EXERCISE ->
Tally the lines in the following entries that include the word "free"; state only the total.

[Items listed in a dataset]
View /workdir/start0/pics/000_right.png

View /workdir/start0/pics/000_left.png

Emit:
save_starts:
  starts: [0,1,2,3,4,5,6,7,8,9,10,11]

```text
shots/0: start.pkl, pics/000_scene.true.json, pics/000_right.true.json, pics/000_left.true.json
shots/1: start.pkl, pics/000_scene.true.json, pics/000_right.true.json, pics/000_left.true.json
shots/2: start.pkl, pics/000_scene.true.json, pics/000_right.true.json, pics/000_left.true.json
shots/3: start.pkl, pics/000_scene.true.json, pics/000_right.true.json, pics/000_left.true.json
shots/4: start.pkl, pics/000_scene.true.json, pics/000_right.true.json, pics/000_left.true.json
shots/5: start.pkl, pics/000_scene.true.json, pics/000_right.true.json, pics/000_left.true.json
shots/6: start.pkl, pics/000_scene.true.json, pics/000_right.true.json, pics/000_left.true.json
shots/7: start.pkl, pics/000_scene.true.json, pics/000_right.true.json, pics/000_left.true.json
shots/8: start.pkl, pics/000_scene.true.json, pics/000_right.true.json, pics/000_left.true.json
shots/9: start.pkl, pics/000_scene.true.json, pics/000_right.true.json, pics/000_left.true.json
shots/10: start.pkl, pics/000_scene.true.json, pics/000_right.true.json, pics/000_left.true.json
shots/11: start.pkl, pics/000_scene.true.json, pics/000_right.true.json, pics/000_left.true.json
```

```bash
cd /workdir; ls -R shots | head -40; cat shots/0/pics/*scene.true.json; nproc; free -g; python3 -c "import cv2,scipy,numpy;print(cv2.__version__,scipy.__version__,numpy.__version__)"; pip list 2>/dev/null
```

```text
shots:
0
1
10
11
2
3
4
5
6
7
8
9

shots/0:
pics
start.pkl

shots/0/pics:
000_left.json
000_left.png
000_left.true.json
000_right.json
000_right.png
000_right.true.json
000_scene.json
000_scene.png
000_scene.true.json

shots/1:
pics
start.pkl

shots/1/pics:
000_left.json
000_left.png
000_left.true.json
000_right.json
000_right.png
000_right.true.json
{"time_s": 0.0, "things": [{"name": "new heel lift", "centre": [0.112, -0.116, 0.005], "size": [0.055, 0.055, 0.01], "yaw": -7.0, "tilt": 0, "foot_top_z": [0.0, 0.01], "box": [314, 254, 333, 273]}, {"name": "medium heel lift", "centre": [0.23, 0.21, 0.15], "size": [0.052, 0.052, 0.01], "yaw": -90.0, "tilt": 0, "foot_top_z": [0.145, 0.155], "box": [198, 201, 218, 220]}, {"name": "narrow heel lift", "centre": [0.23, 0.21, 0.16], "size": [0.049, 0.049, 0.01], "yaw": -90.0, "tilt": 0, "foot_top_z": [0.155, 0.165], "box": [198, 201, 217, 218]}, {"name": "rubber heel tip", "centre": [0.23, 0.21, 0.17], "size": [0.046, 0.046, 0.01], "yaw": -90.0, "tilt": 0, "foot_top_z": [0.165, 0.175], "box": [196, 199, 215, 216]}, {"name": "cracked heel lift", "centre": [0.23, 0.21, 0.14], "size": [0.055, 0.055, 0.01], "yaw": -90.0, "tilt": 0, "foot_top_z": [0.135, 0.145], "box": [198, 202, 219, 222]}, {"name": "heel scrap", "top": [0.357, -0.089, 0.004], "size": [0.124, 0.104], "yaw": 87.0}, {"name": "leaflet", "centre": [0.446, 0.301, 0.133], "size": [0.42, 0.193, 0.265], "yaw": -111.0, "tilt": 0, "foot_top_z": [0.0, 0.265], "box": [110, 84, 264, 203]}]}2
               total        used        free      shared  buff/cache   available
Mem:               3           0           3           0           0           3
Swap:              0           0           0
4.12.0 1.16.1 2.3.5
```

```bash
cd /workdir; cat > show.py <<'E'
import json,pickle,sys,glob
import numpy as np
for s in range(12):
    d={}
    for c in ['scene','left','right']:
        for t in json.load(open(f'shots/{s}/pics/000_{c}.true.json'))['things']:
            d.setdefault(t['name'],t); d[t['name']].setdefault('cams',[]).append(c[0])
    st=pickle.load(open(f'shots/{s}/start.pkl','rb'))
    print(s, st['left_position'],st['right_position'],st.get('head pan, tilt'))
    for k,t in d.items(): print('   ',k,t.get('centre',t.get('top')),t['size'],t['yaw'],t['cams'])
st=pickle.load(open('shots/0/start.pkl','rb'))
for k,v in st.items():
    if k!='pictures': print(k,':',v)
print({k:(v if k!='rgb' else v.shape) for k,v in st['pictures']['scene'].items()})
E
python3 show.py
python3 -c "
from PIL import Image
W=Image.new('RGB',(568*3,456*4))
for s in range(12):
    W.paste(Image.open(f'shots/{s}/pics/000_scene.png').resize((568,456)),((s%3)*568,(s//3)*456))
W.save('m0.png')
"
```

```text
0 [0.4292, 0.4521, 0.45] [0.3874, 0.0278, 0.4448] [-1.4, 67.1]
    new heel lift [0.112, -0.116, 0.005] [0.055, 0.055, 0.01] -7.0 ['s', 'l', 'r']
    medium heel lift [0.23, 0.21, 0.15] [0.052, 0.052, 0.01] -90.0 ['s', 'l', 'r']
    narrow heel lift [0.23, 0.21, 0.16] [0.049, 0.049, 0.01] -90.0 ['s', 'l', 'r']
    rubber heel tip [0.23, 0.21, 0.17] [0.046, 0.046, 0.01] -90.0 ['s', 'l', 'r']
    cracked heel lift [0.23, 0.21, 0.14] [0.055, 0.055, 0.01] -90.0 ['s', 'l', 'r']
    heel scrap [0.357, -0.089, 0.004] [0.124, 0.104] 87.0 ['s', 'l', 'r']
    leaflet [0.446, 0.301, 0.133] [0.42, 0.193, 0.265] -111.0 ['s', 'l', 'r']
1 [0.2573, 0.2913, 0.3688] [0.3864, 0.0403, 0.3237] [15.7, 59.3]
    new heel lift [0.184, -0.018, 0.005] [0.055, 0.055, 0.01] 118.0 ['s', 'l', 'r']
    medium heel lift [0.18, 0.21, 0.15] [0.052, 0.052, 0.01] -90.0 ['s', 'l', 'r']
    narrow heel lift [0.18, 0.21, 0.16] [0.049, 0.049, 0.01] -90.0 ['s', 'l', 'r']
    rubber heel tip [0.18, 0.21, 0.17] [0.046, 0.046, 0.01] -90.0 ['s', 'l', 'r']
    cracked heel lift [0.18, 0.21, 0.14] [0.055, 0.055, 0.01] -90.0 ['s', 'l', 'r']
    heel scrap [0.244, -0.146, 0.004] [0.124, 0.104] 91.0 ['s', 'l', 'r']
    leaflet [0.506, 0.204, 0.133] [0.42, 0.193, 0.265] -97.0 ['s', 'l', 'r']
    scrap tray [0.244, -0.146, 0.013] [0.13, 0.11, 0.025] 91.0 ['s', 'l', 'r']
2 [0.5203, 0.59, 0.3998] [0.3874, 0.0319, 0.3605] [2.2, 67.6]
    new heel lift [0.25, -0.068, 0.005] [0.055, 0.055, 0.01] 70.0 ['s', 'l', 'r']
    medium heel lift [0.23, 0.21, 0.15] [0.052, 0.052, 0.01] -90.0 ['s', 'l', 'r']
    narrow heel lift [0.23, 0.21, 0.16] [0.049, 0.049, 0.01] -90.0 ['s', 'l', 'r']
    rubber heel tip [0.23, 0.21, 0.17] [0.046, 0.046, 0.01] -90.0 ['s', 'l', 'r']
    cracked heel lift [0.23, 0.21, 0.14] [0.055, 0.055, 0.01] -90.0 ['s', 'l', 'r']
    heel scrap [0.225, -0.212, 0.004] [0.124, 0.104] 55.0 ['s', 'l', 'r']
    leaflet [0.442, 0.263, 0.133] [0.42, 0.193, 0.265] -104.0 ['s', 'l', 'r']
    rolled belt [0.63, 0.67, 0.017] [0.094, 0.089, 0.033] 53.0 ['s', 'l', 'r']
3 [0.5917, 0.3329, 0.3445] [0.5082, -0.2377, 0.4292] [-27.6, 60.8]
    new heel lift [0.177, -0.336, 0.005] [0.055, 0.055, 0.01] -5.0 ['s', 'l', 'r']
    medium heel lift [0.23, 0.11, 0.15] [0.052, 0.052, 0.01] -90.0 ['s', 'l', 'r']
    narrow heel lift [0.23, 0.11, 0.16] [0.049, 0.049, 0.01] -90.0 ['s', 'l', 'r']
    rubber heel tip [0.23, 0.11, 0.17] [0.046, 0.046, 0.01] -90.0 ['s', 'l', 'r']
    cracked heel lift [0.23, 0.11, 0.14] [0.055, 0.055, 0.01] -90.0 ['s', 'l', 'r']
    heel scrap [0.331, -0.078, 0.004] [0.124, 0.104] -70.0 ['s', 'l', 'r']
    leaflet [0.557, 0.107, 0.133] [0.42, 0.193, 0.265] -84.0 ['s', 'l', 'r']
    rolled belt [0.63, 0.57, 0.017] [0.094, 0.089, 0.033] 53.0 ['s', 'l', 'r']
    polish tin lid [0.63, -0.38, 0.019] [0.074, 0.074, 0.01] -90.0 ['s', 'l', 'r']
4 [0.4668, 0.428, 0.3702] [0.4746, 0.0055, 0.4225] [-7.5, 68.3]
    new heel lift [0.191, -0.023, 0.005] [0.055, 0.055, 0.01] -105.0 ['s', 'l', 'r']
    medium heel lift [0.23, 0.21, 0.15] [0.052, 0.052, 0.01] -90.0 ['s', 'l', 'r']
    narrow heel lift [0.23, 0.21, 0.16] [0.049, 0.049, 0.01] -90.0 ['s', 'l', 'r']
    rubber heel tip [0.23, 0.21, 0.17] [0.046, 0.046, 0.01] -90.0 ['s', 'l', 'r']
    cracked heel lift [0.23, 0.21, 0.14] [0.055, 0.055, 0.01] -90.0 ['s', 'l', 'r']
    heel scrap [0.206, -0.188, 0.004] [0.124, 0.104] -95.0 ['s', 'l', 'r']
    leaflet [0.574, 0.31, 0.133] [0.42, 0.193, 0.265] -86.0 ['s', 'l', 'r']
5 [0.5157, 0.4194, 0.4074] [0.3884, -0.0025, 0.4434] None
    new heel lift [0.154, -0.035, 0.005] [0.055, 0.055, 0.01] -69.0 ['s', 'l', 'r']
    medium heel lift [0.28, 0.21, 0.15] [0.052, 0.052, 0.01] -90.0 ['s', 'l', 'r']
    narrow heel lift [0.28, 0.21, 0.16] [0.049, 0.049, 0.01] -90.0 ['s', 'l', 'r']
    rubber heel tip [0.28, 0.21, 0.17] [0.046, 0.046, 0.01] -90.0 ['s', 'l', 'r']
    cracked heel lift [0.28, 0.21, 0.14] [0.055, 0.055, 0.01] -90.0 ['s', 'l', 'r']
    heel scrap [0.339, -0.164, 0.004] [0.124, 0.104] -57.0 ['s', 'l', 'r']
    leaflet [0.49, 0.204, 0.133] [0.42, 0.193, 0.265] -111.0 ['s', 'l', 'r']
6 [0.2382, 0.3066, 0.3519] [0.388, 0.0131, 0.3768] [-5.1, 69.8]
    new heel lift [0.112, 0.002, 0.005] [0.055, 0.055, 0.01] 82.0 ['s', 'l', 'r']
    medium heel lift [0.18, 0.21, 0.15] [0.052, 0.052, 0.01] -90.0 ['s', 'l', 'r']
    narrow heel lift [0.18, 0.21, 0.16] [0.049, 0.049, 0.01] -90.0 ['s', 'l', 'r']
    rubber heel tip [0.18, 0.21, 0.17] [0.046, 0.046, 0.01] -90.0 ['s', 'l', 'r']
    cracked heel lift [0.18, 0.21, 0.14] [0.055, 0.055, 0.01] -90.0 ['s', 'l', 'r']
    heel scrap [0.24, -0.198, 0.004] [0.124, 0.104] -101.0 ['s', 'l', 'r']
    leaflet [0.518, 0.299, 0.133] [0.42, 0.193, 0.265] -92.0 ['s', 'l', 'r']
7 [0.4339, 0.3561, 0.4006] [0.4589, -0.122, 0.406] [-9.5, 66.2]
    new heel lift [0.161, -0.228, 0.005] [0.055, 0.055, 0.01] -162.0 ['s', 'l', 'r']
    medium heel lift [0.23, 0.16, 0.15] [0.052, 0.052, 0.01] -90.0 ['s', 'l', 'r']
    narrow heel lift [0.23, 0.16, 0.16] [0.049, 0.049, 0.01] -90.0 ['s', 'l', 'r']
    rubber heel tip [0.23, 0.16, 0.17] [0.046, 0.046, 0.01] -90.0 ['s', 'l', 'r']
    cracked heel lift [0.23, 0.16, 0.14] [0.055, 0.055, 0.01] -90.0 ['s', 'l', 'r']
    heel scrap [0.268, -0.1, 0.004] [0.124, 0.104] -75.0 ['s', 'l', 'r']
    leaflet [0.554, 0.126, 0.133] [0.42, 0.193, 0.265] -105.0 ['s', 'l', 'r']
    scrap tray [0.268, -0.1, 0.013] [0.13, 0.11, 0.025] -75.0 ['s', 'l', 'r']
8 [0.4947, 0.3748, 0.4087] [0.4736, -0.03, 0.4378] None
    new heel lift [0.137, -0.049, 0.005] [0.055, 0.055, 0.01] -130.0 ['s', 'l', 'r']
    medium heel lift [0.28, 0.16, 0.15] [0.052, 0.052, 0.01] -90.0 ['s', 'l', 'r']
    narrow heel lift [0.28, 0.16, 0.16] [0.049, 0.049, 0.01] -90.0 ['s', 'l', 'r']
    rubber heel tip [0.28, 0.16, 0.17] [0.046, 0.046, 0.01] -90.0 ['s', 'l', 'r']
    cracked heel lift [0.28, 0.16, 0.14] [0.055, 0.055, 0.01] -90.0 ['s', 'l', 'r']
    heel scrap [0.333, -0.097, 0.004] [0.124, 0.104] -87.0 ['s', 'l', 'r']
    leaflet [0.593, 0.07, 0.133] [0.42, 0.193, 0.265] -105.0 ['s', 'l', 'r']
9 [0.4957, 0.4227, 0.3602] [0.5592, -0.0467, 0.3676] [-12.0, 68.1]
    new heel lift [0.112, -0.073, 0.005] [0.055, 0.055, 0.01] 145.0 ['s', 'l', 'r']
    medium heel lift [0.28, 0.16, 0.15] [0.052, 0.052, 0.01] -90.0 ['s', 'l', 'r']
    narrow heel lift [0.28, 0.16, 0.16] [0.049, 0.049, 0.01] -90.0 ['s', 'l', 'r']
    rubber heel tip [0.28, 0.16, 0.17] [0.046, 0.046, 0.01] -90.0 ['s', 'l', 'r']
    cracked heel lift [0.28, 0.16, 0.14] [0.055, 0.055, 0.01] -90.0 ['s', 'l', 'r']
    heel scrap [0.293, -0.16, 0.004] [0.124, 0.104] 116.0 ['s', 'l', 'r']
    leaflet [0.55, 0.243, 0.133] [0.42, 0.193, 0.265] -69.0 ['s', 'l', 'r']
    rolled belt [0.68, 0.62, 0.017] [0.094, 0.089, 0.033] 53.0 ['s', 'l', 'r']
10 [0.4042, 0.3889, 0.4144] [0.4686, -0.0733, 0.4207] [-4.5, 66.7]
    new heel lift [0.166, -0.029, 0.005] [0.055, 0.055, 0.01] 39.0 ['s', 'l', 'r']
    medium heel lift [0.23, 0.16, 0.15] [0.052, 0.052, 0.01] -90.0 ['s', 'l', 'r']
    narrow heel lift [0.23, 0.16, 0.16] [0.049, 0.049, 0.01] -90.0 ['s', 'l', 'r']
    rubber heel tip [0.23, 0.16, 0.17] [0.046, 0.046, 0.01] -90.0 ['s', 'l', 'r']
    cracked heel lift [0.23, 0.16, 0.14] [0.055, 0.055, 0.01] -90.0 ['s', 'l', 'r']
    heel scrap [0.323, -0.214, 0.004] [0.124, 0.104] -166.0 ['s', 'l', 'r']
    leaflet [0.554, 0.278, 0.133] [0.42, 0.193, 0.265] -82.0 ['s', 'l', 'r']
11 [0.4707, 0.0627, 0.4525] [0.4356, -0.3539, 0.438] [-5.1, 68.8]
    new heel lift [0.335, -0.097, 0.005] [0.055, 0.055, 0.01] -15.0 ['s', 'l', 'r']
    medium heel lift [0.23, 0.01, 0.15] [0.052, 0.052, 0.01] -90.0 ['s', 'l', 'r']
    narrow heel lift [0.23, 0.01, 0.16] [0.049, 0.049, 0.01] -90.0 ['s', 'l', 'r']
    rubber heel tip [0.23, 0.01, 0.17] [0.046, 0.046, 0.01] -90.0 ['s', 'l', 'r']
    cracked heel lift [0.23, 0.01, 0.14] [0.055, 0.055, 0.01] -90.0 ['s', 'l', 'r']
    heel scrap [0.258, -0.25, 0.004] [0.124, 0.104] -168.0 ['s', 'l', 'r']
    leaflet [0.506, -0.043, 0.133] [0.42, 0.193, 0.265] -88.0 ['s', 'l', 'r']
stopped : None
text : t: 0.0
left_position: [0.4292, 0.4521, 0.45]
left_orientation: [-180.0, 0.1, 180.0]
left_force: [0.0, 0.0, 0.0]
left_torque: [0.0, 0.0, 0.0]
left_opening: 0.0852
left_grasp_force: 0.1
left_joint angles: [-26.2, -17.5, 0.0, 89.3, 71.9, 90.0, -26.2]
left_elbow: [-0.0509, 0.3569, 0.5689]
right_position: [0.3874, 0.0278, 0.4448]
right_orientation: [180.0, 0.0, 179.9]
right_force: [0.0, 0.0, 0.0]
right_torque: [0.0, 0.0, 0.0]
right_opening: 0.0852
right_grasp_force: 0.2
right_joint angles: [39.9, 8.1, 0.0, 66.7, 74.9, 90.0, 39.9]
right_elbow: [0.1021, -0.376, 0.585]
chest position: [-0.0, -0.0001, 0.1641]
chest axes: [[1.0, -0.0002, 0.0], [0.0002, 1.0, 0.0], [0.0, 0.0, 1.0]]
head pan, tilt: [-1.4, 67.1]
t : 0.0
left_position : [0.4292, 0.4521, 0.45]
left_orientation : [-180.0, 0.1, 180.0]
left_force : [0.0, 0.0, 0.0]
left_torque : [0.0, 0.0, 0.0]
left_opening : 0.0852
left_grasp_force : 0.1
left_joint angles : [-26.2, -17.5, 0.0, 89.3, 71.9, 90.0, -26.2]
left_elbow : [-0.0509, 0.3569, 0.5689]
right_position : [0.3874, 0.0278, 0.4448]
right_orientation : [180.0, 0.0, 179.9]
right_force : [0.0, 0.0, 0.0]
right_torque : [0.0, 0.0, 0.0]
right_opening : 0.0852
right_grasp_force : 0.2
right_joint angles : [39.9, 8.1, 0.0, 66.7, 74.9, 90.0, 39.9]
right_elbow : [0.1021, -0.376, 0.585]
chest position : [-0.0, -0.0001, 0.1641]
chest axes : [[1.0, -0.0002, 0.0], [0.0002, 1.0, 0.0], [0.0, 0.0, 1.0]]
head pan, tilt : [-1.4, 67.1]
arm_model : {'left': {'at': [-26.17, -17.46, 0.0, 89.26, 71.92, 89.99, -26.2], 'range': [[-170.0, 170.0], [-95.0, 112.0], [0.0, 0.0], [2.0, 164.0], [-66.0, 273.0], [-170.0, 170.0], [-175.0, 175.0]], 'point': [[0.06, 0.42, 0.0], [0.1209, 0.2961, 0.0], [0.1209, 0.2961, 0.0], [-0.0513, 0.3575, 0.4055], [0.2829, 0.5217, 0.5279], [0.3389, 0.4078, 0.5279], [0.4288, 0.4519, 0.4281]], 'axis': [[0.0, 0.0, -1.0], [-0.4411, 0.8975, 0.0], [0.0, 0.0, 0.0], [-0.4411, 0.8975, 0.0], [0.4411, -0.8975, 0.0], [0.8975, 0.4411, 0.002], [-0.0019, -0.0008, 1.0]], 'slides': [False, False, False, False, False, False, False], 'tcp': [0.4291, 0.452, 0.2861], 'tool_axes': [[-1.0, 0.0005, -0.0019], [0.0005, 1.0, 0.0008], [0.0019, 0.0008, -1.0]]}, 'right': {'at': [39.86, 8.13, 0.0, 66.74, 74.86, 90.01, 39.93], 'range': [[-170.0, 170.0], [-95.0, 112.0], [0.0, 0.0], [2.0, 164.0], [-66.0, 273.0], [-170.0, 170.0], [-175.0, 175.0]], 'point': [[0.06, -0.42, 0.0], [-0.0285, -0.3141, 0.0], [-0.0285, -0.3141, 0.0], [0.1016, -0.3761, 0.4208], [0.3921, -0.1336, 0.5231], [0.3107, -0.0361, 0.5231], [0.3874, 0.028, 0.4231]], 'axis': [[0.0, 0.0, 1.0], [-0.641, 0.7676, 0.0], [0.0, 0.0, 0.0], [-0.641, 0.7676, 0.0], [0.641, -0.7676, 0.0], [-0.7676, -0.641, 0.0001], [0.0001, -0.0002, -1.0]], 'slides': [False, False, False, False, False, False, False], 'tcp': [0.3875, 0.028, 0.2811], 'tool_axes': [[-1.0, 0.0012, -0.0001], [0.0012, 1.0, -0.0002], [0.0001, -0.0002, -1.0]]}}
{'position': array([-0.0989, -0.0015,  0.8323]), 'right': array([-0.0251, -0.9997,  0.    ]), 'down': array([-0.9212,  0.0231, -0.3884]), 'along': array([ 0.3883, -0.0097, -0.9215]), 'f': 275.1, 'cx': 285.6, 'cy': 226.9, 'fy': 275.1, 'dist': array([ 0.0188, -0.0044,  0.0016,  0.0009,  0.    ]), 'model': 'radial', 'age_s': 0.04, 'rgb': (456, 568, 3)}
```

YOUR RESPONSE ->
2